The catalyst is allowed to operate for about ten minutes before the entire jar is unplugged and placed in an incubator. A more practical and convenient method for culturing anaerobic is the GasPak anaerobic jar.
This is basically the same as a Brewor jar however; the anaerobic atmosphere is not generated in the same manner. A disposable envelope, which generates hydrogen and carbon dioxide, is torn open and placed inside.
The hydrogen gas produced in the jar reacts with the oxygen on the surface of a catalyst to form water. As the oxygen disappears from the atmosphere inside the jar, a mist or fog will appear on the inner wall of the jar and the lid will warm.
When the oxygen has been eliminated, a disposable anaerobic indicator inside the jar will change colour. Anaerobic conditions should be generated in about 25 minutes, and the jar may then be placed in an incubator.
Some pathogenic bacteria are not anaerobic, but do require a reduced amount of oxygen in their growth environment. In order to successfully culture microbes such as mycobacteria and Neisseria in the lab, a modified environment must be established.
These bacteria do not require anaerobic conditions but grow best when the atmosphere surrounding them has been enriched with about 5 per cent carbon dioxide.
This environment can be produced in the lab using a candle jar, biobag environmental chamber, or a carbon-dioxide incubator. Any wide-mouth jar can be used as a candle jar.
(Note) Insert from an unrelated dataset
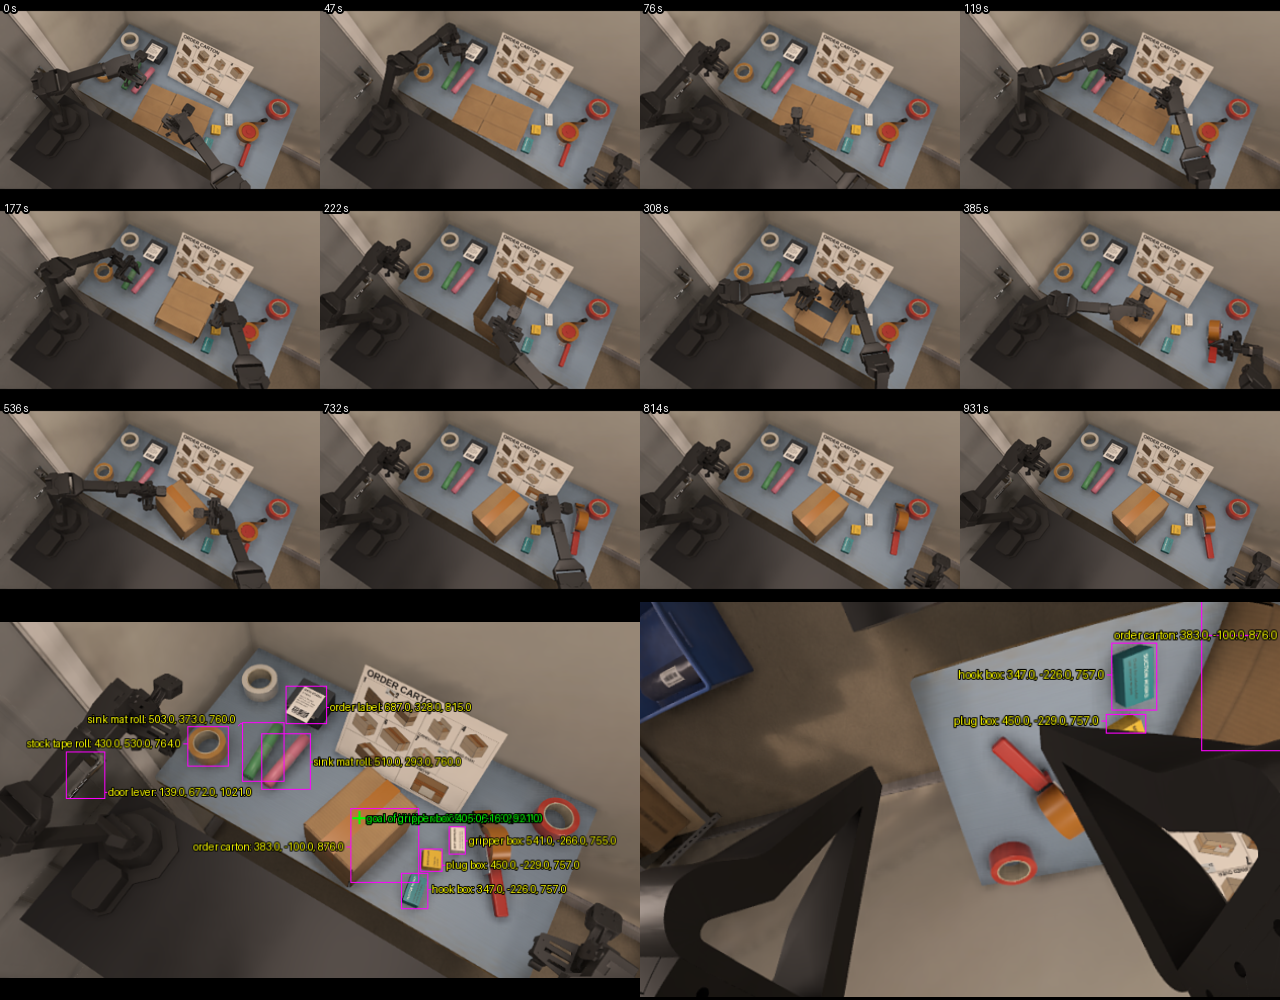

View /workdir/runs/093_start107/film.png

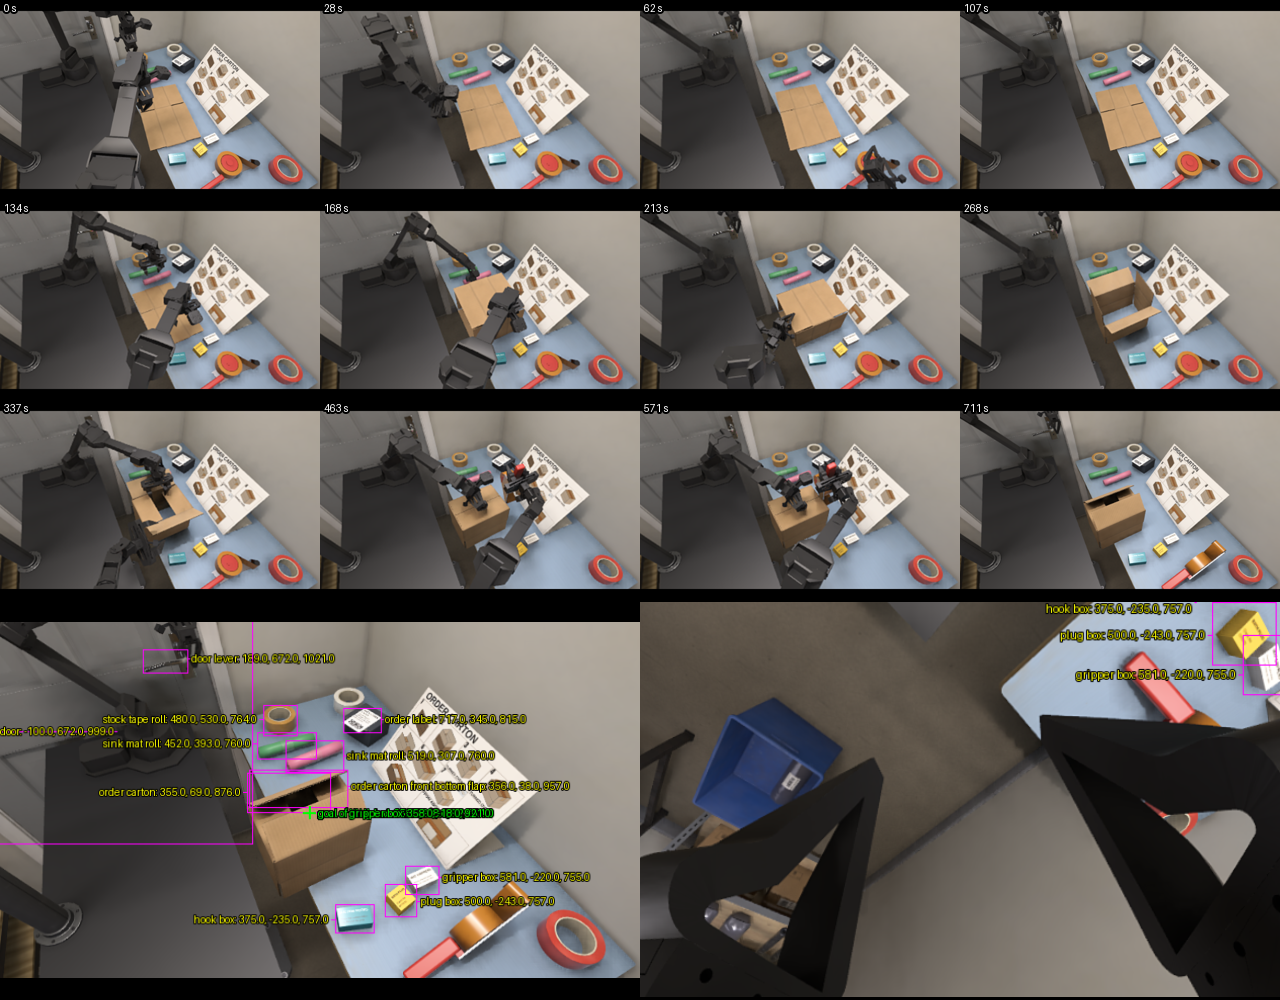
The cultures are placed inside with a lighted candle and the lid is sealed. As the candle burns, the oxygen content is reduced from about 20 per cent to 16 per cent, and the CO2 content is increased from about 0.4 per cent to 4.0 per cent, generating a favourable growth environment.
The biobag environment chamber method is similar to the increase in carbon dioxide is the result of the rapid aerobic metabolism of another plate of bacteria cultured along with the mycobacteria. Usually only one culture plate is needed for about a dozen mycobacteria plates. The aerobe utilizes the O2 from inside the bag for its own respiration and releases CO2 into the bag.
Carbon dioxide incubators are usually small units that have been specially adapted to maintain a constant temperature and CO2 level. Cultures can be placed directly inside and no special techniques are needed.
After the suspected pathogen has been isolated, cultured and identified by means of these special techniques and equipment, the technician may then be asked to perform the antibiotic susceptibility test, one of the most important tests leading to the control of the infection.